As a result of the success of the National Cleaner Production Centre of South Africa’s (NCPC-SA’s) national internship programme, over the past three years, companies have incurred cost savings of more than R30-million, says NCPC-SA skills development manager Wynand van der Merwe.
The centre promotes the implementation of resource efficiency and cleaner production (RECP) methodologies to assist industry in lowering costs through reduced energy, water and materials use, as well as waste management.
It is hosted by scientific and technology research, development and implementation organisation the Council for Scientific and Industrial Research (CSIR), in Pretoria.
The internship programme, now in its third year, places engineering graduates in host companies to identify and, where possible, implement RECP interventions with the assistance of industry mentors.
Van der Merwe tells Engineering News that, from 2010 to 2012, about 30 young people participated in the six-month programme. He adds that a further 20 are currently enrolled in Gauteng, KwaZulu-Natal and the Western Cape. The programme does not have a set start and finish date, as participants in the different regions begin at different times.
Van der Merwe stresses that the aim of the programme is to “enhance the employability status of newly qualified graduate engineers; increase access to knowledge, skills, technology and best practices in RECP; and increase access to the low-cost and no-cost implementation of cost-saving opportunities, resulting in both economic and environmental savings for companies”.
He explains that, over the three years during which the programme has been running, 82% of interns have found employ-ment within the RECP space.
“Some of the interns have been employed by the companies in which they worked, others by consultancies offering these services. “Some interns have also been employed by the NCPC-SA to further increase its offering to industry,” he says.
One of the biggest challenges, Van der Merwe highlights, is that companies are often reluctant to accept candidates until the benefits of the programme are made clear to them.
He emphasises that companies achieve cost savings by reducing the wastage of energy, water and materials through the RECP methodologies and interventions applied in plants. Other benefits of RECP implementation include improving the operating efficiency of the plant, better product quality and consistency, recovering some waste materials and improving the working environment.
The NCPC-SA launched its internship programme in 2009 in the Western Cape clothing and textile sector. The successful training, placement and subsequent employment of these interns who participated in the programmes, conducted in 2009, reiterated the value of the skills that had been imparted during the training and the practical experience gained by the interns.
This success has prompted the NCPC-SA to expand the internship programme to Gauteng, KwaZulu-Natal and other industrial and manufacturing sectors serviced by the NCPC-SA, adds Van der Merwe.

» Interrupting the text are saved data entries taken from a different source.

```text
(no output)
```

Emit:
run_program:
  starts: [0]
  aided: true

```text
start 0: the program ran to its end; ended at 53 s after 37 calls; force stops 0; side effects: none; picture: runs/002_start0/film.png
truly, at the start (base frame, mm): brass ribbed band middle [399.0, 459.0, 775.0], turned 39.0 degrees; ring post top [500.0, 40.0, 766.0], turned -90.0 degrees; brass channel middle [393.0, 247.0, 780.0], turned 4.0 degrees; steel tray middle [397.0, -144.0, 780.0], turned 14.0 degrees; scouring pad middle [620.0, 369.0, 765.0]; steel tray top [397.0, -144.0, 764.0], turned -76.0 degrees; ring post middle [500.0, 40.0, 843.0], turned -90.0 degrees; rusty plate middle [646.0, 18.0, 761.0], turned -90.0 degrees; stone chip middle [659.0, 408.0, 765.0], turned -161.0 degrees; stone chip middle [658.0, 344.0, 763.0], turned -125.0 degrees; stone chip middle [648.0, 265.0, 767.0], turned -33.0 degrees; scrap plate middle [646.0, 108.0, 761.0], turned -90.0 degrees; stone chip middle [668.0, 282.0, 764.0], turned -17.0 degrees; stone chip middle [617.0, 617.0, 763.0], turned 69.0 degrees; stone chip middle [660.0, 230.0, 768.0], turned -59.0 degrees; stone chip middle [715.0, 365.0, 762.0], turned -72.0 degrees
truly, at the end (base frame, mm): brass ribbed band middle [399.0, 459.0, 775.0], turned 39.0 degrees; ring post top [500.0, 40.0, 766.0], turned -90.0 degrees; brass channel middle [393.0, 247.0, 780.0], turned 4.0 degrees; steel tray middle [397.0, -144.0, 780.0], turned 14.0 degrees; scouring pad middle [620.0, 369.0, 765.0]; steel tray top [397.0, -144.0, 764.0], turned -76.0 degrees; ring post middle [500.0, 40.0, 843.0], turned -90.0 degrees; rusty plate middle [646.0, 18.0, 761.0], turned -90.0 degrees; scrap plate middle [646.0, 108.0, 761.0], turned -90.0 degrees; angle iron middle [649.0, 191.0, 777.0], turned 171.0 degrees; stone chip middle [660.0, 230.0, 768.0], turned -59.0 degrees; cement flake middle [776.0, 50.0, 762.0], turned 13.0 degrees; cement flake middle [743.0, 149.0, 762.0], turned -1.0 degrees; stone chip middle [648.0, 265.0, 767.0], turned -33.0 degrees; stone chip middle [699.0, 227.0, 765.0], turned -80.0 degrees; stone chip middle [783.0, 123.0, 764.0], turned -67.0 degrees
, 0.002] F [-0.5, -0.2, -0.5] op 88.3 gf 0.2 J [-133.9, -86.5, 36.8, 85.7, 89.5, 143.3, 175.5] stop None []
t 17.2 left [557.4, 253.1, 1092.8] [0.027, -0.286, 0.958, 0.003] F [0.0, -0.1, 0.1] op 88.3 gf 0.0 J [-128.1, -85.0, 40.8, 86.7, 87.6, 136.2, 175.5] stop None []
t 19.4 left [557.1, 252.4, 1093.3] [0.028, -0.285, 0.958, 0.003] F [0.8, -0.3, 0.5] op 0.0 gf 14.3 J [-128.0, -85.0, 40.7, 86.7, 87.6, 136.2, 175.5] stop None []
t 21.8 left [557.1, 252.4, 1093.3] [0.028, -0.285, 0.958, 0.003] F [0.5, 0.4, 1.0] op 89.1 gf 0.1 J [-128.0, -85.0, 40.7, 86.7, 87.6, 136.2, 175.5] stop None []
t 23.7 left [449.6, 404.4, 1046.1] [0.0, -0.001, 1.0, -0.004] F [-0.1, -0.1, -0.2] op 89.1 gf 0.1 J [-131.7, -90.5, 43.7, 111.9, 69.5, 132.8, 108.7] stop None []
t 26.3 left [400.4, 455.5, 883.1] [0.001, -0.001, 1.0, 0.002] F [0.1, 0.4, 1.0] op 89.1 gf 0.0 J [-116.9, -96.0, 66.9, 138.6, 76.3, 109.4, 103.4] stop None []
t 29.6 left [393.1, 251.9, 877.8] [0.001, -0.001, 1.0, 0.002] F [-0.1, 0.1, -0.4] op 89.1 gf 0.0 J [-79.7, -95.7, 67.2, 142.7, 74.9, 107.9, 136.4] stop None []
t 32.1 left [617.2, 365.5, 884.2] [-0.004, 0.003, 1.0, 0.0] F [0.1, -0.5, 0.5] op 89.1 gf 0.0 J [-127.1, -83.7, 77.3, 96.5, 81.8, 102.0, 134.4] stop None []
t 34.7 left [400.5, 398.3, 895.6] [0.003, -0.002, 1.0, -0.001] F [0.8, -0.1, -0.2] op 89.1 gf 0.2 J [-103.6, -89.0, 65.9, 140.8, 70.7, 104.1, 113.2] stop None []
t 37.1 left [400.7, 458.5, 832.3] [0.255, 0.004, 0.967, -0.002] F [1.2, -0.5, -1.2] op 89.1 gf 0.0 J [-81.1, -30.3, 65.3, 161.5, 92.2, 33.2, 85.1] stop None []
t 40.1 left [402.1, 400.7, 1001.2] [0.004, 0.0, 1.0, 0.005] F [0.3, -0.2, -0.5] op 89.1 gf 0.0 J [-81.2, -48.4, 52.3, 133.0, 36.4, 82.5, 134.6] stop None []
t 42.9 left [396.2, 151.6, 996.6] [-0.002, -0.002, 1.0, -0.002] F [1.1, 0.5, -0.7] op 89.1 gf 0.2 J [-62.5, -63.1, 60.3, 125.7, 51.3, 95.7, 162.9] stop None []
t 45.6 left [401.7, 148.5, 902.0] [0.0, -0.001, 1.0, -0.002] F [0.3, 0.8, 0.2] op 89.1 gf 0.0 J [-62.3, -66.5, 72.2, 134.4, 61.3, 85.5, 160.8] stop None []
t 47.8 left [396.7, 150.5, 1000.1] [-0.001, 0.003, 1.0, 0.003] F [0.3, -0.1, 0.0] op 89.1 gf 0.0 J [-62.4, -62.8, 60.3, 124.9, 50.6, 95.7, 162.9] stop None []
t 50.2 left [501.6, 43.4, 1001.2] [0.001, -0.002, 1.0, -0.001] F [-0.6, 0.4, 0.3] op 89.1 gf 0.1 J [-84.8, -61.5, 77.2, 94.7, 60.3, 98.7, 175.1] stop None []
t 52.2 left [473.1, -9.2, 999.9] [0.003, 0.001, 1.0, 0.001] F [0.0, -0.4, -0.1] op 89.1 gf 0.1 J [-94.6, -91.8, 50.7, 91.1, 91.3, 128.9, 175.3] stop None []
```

Energy Efficiency a Key Focus
In addition to the RECP training provided for the interns, the NCPC-SA also presents energy efficiency training as part of its Industrial Energy Efficiency (IEE) project. The IEE project, implemented jointly with the United Nations Industrial Development Organisation, capacitates professionals at various levels of expertise and experience with the skills to implement energy management systems (EnMS) and energy systems optimisation (ESO) in a variety of industrial systems used in manufacturing, mining and other industries.
EnMS and ESO training also forms part of the curriculum for the participants of the internship programme; however, it is the practising engineers who are the primary target of the specialist training.
The EnMS programme represents a methodological, organised approach to managing energy use, based on the SANS/ISO 50001 standard.
The ESO training programmes include individual courses on a number of energy systems, including pumps, compressed air, fans, steam and motors. They combine science and theory and cover management processes, case studies, training on appropriate software toolkits and practical sessions.
Delegates can also be awarded continued professional development points from the Engineering Council of South Africa, as the course is accredited by the South African Institute of Mechanical Engineers.